筑後川にエツの稚魚を放流する子どもたち=久留米市城島町の下田大橋そば

 近年漁獲量が減少している筑後川のエツを守ろうと、下筑後川漁協(原口勝良組合長)が12日、久留米市城島町の下田大橋そばでエツの稚魚を放流した。みやき町の三根西小の4年生35人も応援に駆けつけ、郷土の風物詩を未来へつなぐ取り組みに一役買った。

 同漁協では17年前から稚魚の放流事業を行っている。今回はふ化後約40日がたった、体長3~4センチの稚魚約4300匹を用意した。

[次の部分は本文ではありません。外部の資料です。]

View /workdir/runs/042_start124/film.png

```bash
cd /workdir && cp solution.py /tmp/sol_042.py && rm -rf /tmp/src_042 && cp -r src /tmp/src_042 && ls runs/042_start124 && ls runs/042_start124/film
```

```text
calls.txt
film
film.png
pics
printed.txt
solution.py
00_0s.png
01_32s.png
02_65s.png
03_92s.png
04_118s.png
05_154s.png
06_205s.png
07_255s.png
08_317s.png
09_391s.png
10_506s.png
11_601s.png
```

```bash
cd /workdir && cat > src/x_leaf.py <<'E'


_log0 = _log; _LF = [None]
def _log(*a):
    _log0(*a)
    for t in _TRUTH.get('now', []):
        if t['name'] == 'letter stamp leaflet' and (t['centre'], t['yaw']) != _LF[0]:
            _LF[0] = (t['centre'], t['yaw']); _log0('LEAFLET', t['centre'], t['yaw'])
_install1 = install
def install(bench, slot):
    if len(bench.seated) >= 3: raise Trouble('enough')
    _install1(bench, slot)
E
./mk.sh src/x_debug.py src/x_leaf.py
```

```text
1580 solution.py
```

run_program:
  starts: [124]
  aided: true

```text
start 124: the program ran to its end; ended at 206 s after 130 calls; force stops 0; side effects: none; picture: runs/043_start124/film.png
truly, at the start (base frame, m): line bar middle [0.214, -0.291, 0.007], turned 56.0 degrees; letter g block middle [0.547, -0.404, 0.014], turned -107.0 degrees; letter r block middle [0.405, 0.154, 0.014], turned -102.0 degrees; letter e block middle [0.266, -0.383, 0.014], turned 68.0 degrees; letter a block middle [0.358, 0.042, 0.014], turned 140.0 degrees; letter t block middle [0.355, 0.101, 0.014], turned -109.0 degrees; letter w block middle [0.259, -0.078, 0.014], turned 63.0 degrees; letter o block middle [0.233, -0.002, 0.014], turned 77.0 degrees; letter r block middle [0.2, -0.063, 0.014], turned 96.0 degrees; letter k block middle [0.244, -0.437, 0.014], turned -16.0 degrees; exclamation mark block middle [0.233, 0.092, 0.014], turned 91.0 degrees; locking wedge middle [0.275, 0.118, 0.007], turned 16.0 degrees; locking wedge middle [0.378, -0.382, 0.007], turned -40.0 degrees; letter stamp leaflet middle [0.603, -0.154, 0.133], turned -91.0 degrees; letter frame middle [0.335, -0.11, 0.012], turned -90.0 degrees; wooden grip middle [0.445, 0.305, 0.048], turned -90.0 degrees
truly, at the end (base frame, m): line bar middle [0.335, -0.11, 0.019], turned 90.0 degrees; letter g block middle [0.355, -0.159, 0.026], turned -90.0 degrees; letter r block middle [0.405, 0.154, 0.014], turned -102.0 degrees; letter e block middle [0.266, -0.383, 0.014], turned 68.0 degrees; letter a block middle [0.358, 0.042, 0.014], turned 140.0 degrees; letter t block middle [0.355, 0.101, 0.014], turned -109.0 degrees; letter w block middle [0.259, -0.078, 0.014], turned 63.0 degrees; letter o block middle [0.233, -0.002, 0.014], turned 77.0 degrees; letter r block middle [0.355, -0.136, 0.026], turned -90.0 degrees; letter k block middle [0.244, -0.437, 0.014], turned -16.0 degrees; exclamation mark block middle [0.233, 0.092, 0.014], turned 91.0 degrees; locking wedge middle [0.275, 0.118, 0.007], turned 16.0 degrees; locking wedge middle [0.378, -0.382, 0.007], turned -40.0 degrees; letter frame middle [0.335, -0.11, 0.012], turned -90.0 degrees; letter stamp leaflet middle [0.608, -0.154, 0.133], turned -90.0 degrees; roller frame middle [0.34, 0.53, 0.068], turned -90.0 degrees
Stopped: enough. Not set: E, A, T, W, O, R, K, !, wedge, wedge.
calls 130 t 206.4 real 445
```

 子どもたちは漁協組合員に見守られながら、川岸の階段からバケツに入った稚魚を川へと放った。稚魚はいったん有明海へ出て、3~4年後に産卵のため汽水域である筑後川を目指して上る。行武幸輝君(9)は「稚魚はかわいかった。今年は大雨であまり捕れないと聞いたので、大きくなって帰ってきてほしい」と数年後の“再会”を心待ちにしていた。

 同漁協によると、今年は雨の影響で水温が上がらず、産卵のために川を上ってくる成魚の数が少ない。漁期は20日までだが、最終的な漁獲量は昨年の半分に満たない4~5トンまで落ち込む見込みだという。